Mr. Black has certainly changed the definition of populist. I don't think his version will ever make it to Websters. What in the world does Rove mean by "disturbing animus?" Whatever it is probably best describes the both of them.

Posted by: kat | Jun 19, 2008 8:41:59 PM

Isn't Obama a communist? He's on more T-shirts now than Mao.

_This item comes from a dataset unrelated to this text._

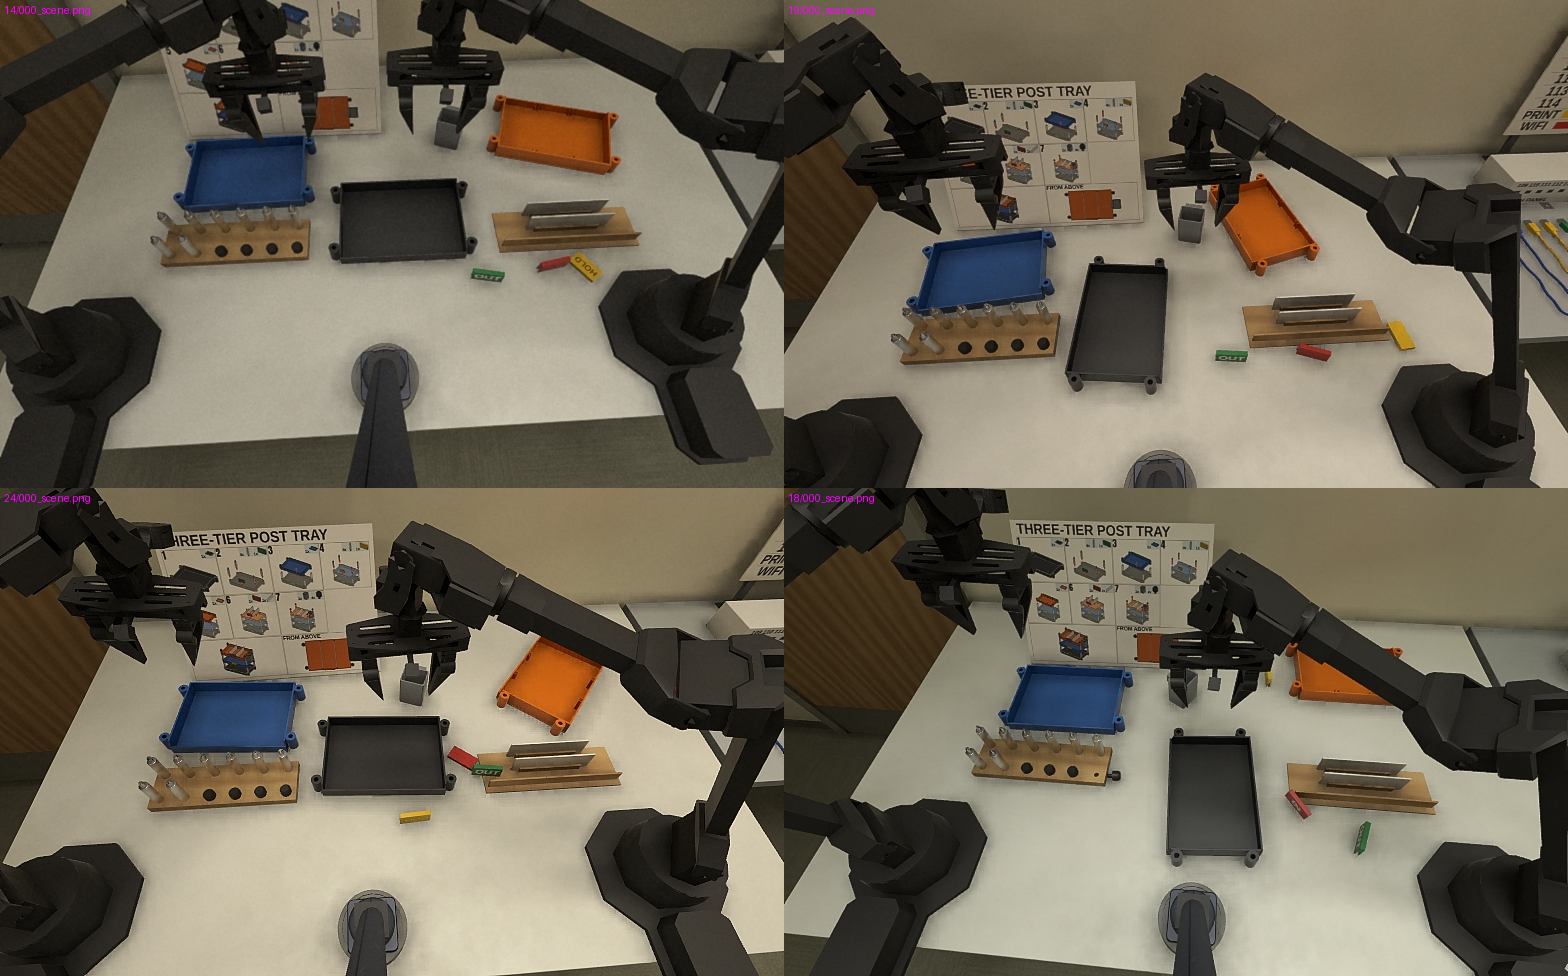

Posted by: anti-red | Jun 19, 2008 8:58:10 PM

McCain = BUSH all over again..Please god say it cant be???

Posted by: louiedog | Jun 19, 2008 8:58:15 PM

One thing that is admirable about McCain was his friendship with the late Mo Udall who died of complications of Parkinson's disease. Mo had a number of witticisms which were both self deprecating as well as funny and probably borrowed from other politicians. One of the best was the old one about a politician giving a speech and then concluding "Those are the principles I stand for and if you don't like them I'll change them for you." McCain has learned this well. Some may call it flip flopping while others call it being an astute politician. By the way, the idea of a progressive income tax has been endorsed by main line Protestant churches and the Catholic church for a long time and goes along with the principle that from those to whom much is given much is expected. Government serves the common good and that includes the good of the common and promotion of the general welfare means everyone, not just the folks at the Pentagon or GM or GE. McCain is not a Populist and Charley Black as the ultimate K Street fixer wouldn't know a real populist is he ever met one. The GOP has never stood for Grand Old Populism and the Grand Old Party now has a three fold identity crisis as the party of Greed Over People (cut taxes for the rich and the hell with everyone else); God's Only Party (see Dobson,Hagee, Robertson and the late Dr. Falwell) or the more traditonal monied folks from Wall Street with two last names ( Cabot Lodge, etc) , at least 5 generations at Ivy Schools commonly known as Country Club Republicans but referred to as Gold, Oil and Platinum these days with particular emphasis on oil in the Bush Cheney administration.